I lived for 25 years not knowing that there was any other way to live. Until one day, God took me by the shoulders and gently shook some sense into me. That is NOT how God calls me to live. It’s not how He calls any of us to live. More than anything, God wants His children to live in full confidence of their identity in Him. When we have Christ in our hearts, we are a new creation. We are beautiful and clean and forgiven in His eyes—the only eyes that truly matter.
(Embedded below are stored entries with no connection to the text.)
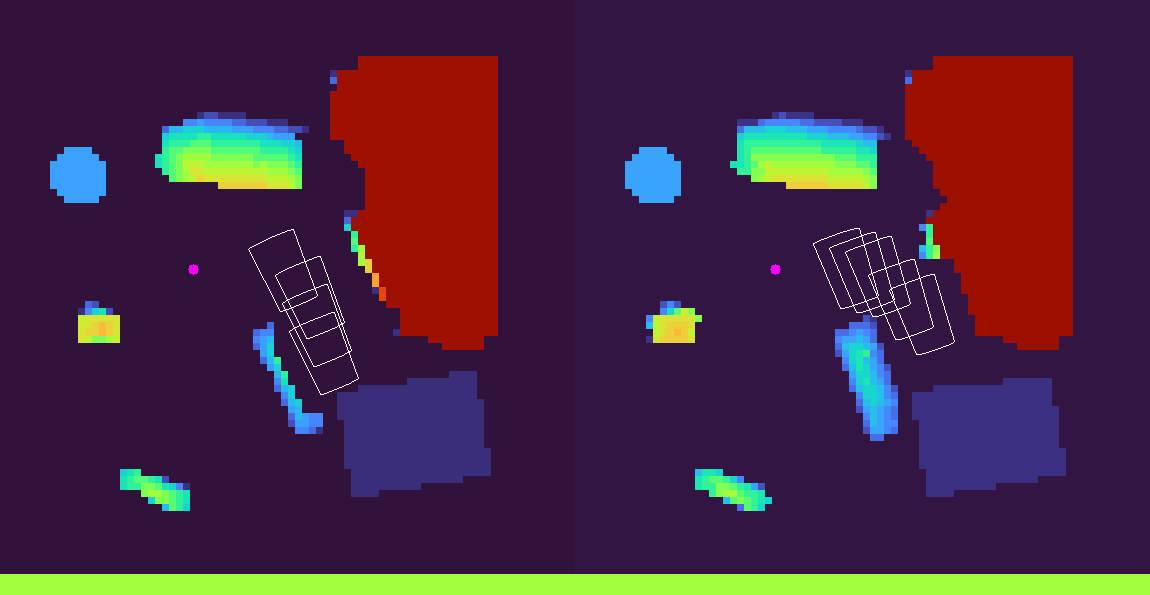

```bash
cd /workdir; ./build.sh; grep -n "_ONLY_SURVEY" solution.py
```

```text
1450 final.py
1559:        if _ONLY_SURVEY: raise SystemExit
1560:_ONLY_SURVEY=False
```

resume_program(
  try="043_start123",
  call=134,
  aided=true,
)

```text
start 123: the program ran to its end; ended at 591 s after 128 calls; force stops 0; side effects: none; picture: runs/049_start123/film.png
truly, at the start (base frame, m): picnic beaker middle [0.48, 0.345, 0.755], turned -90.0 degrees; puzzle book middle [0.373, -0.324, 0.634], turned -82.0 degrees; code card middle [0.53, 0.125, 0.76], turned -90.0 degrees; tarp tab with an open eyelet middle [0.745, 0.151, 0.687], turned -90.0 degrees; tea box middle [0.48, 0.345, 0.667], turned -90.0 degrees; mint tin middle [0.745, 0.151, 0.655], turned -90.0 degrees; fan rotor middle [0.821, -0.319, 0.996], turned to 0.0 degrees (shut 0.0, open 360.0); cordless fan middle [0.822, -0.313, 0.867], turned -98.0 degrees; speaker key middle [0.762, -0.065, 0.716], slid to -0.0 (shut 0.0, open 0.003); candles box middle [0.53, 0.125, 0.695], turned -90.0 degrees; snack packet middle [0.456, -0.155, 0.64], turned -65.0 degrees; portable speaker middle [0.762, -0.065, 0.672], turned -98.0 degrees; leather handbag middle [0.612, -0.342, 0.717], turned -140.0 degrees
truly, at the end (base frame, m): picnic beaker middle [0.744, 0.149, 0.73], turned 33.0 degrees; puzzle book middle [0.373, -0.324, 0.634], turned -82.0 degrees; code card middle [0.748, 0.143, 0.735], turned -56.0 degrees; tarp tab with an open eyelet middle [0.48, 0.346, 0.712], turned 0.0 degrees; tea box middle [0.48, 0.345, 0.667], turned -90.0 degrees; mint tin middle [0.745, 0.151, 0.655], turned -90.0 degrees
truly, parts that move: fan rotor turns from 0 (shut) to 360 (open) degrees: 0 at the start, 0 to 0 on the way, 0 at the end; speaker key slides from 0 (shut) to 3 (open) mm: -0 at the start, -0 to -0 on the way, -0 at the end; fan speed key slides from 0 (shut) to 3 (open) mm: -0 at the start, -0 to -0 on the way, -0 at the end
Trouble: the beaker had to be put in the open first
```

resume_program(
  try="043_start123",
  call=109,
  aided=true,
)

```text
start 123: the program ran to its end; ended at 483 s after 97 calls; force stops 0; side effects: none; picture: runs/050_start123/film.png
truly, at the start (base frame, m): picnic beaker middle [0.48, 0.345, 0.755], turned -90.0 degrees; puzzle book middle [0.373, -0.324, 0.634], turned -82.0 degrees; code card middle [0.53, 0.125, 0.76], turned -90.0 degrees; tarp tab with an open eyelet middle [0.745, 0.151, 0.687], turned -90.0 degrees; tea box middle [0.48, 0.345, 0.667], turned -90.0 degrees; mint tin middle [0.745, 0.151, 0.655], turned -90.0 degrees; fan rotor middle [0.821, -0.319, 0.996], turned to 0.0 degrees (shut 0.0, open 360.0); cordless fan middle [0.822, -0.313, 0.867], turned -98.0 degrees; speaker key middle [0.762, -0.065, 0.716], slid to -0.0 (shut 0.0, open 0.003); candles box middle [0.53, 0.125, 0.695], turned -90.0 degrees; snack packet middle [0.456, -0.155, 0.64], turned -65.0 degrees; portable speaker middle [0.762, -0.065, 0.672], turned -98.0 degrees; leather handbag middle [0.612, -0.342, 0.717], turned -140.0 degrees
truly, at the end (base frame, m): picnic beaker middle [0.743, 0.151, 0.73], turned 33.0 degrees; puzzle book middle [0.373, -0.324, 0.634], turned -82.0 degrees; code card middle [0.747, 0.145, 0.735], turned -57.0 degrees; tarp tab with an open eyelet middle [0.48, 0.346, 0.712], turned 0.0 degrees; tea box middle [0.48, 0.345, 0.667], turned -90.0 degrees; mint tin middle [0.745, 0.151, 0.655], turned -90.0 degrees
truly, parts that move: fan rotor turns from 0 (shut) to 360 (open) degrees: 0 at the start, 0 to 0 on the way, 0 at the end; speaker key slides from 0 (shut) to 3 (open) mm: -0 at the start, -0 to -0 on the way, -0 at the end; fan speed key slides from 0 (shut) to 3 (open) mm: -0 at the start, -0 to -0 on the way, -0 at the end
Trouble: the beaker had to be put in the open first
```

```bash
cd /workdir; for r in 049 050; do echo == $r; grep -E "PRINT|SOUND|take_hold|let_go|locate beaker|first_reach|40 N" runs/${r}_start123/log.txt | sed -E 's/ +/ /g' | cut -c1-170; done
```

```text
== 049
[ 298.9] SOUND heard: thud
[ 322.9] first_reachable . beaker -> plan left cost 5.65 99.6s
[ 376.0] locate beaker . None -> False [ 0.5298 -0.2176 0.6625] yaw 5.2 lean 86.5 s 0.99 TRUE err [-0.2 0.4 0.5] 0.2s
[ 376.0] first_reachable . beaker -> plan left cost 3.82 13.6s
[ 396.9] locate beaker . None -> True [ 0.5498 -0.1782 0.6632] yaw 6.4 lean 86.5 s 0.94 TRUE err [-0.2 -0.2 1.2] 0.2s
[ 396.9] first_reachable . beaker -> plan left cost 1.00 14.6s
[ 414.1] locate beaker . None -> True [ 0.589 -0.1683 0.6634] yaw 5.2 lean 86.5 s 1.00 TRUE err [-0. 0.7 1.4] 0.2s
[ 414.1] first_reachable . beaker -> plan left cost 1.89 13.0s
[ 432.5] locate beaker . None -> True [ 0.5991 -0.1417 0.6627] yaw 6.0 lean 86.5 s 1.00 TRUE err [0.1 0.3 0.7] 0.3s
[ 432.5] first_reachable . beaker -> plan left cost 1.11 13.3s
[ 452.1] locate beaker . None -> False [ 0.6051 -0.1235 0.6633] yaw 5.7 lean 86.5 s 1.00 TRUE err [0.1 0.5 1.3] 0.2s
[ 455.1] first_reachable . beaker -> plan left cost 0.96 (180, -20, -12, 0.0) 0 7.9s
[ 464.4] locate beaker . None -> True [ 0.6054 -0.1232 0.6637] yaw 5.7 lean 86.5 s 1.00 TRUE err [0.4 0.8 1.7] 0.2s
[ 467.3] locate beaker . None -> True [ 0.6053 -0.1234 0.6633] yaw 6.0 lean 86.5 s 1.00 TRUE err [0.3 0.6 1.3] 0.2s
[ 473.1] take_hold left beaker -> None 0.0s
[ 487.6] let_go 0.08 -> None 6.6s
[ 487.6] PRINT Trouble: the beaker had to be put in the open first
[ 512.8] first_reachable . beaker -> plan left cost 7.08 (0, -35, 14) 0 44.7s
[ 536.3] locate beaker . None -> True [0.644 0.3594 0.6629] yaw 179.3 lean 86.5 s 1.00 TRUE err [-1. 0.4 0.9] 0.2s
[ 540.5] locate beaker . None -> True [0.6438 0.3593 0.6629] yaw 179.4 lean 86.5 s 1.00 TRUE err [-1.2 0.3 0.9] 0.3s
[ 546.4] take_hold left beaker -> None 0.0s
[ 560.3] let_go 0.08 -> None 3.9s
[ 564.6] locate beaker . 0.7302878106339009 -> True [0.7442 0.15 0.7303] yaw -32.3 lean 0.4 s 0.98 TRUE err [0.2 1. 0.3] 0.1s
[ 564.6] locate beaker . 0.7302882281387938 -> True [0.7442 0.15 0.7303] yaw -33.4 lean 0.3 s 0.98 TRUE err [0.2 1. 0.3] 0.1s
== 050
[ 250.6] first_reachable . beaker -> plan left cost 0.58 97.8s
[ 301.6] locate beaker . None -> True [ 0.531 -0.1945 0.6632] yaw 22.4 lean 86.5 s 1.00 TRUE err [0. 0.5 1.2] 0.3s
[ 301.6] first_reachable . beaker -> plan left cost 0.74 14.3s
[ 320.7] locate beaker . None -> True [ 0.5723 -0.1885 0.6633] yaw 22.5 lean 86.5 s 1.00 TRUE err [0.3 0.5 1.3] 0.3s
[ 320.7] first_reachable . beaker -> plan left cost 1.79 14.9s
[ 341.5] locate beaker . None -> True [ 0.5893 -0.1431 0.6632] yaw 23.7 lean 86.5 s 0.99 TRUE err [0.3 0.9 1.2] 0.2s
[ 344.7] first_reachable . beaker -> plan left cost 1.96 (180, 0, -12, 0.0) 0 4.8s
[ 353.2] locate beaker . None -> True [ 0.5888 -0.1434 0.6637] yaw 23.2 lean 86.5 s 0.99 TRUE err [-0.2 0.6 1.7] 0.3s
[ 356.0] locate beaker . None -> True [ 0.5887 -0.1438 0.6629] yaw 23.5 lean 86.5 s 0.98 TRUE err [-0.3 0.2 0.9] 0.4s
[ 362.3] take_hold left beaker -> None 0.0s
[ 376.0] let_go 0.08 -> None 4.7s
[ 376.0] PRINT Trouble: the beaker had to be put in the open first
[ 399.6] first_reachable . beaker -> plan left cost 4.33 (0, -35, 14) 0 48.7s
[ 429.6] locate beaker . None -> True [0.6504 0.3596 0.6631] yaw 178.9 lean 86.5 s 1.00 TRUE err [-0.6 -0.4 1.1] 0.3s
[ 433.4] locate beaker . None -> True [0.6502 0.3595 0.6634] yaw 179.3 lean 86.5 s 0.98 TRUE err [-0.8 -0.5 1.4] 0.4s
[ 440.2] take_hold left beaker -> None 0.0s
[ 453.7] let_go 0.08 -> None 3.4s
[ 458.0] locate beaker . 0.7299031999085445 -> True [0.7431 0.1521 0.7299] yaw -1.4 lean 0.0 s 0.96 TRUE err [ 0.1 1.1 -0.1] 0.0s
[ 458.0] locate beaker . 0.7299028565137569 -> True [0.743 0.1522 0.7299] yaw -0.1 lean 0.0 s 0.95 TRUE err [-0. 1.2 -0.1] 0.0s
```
And when I finally realized this—REALLY, fully grasped the full weight of what it means to be a beloved child of God, it changed everything. I became more confident. I quit worrying what other people thought of me so much. I realized that God ordained a specific purpose for my life, and He placed a unique dream in my heart that He wanted me to chase after. And even though I have faults and sin in my life, He still wants to use me. Even little old me. He uses the weak ones to glorify Himself. He used Moses with his stutter, He used David though he was vertically challenged, He wants to use me despite my lack of belief in myself.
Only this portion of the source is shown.